McGee echoed this, pointing to trans people as being most at risk by forcing workers to move. “To tell me that I have two weeks to decide whether or not to uproot my family's life, for a job that won't come to the table and speak with me as an adult—it’s dehumanizing,” McGee said. “This is a very, very difficult time in the country right now for trans people. This is hard for anybody, but particularly for trans people. That they have to uproot themselves from where they have found safety and security and family is appallingly cruel. Telling us to move to cities where we don't have medical providers. It's appalling. I'm lost for words.”

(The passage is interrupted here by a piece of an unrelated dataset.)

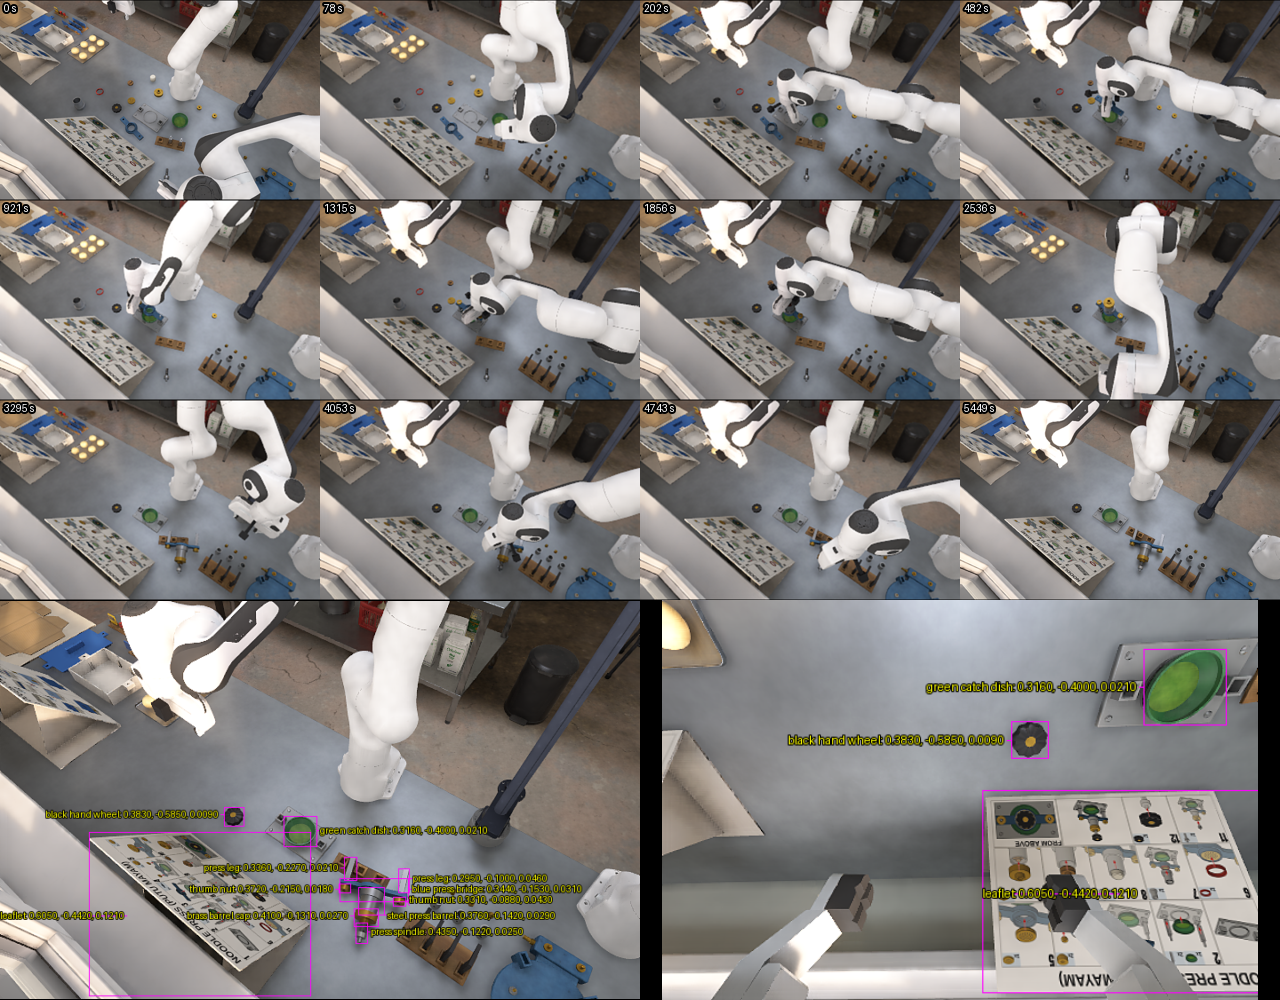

In response to the return-to-work order, the union filed an unfair labor practice charge against Grindr for using this policy to retaliate against employees seeking to unionize.
McGee said that when they were trying to create Grindr United they asked for voluntary recognition — this allows an employer to recognize a union once the majority of workers have signed union cards — but the company “ghosted” them.
“We want a strong Grindr. We want a successful Grindr that works for all the people who use it as a welcoming place for the whole LGBTQ community,” McGee said. “And we want to build it together. There's still time to do the right thing. All they have to do is say yes, and it would be that easy.”